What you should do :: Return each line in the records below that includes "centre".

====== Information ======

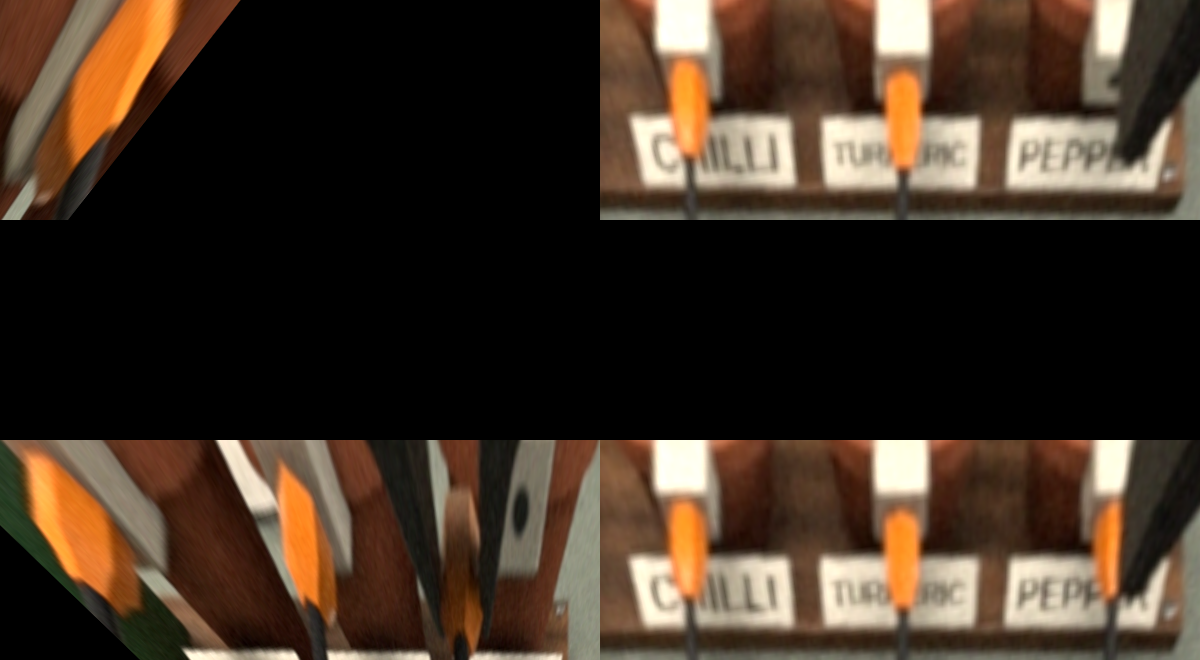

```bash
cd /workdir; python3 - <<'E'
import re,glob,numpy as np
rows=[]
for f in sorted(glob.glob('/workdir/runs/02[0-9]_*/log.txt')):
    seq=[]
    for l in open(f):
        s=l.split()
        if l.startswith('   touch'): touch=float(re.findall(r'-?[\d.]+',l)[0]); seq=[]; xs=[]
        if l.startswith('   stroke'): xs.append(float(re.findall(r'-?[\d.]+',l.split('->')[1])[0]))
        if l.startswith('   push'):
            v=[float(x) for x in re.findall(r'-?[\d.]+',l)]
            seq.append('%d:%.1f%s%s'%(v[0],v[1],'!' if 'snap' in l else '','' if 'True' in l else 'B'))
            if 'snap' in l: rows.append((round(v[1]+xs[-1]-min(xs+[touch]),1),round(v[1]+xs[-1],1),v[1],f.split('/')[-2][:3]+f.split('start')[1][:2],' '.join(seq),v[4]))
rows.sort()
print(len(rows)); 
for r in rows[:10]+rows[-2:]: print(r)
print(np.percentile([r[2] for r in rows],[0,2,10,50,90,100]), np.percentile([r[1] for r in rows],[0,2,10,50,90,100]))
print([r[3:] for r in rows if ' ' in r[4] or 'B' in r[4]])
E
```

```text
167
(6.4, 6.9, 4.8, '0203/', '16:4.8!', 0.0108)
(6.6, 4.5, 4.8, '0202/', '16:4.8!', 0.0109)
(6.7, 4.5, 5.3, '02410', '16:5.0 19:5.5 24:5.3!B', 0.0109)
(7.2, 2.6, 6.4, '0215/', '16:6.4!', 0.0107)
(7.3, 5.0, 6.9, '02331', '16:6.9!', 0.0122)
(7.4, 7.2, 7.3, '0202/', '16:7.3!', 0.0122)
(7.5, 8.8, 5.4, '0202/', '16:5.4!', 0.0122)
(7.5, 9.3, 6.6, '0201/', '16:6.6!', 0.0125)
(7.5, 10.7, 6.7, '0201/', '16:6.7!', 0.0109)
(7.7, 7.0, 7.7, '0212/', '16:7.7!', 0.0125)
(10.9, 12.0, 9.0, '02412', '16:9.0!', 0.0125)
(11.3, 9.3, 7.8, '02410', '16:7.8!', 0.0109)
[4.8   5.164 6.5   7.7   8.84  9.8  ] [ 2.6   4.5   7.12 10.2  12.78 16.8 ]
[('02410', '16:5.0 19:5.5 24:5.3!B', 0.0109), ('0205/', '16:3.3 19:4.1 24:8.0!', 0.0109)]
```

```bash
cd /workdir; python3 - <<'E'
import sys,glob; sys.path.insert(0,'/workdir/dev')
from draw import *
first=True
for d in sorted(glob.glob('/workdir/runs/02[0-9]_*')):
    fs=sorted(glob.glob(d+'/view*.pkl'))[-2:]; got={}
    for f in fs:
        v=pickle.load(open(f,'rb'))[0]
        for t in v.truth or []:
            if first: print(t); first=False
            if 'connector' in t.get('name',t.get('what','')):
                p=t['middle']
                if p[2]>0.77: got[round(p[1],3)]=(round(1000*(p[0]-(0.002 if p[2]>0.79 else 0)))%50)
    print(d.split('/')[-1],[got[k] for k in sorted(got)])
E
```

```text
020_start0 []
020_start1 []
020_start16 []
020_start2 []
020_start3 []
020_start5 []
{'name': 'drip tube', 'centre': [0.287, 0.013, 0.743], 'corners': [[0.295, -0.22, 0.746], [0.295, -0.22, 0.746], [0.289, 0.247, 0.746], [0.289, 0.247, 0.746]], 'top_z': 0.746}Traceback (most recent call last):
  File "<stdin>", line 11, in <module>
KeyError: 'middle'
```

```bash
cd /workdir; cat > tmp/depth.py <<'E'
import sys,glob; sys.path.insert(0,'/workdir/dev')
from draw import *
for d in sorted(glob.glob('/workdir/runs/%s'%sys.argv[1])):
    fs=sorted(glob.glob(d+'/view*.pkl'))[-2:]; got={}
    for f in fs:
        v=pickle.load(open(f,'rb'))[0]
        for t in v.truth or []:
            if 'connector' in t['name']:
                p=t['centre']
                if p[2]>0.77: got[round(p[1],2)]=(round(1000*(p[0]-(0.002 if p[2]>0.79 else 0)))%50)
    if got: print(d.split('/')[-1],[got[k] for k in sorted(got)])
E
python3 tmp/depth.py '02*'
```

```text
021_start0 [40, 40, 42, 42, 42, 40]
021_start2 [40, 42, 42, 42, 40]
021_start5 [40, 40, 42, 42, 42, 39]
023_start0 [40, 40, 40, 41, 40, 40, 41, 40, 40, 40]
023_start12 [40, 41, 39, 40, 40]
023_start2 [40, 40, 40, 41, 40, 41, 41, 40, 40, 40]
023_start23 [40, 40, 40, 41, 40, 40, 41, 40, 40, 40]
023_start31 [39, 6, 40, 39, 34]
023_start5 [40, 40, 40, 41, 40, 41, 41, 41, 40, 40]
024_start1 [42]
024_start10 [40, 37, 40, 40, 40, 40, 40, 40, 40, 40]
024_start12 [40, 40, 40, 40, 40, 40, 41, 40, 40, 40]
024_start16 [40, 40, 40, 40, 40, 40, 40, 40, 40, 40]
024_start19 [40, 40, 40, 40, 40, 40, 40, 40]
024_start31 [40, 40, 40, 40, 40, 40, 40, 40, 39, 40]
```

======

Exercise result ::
{'name': 'drip tube', 'centre': [0.287, 0.013, 0.743], 'corners': [[0.295, -0.22, 0.746], [0.295, -0.22, 0.746], [0.289, 0.247, 0.746], [0.289, 0.247, 0.746]], 'top_z': 0.746}Traceback (most recent call last):
                p=t['centre']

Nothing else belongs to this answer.